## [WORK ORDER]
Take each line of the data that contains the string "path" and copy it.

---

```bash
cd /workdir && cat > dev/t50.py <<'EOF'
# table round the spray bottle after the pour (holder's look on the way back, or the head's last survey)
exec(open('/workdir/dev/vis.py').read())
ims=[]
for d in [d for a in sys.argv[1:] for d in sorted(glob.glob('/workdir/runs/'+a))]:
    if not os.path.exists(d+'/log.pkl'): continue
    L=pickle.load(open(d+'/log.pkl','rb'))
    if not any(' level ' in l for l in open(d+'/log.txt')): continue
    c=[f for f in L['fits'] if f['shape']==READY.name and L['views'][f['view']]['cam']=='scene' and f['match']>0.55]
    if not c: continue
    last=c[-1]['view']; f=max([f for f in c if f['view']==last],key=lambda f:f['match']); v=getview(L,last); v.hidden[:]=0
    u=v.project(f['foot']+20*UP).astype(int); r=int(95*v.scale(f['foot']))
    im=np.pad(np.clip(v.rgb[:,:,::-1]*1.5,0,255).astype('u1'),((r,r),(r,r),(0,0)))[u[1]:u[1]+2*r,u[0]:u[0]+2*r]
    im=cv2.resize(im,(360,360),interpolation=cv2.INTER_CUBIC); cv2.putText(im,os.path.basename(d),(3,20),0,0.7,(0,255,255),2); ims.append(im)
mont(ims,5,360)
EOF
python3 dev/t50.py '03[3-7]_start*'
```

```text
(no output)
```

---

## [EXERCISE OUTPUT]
    if not os.path.exists(d+'/log.pkl'): continue
    im=cv2.resize(im,(360,360),interpolation=cv2.INTER_CUBIC); cv2.putText(im,os.path.basename(d),(3,20),0,0.7,(0,255,255),2); ims.append(im)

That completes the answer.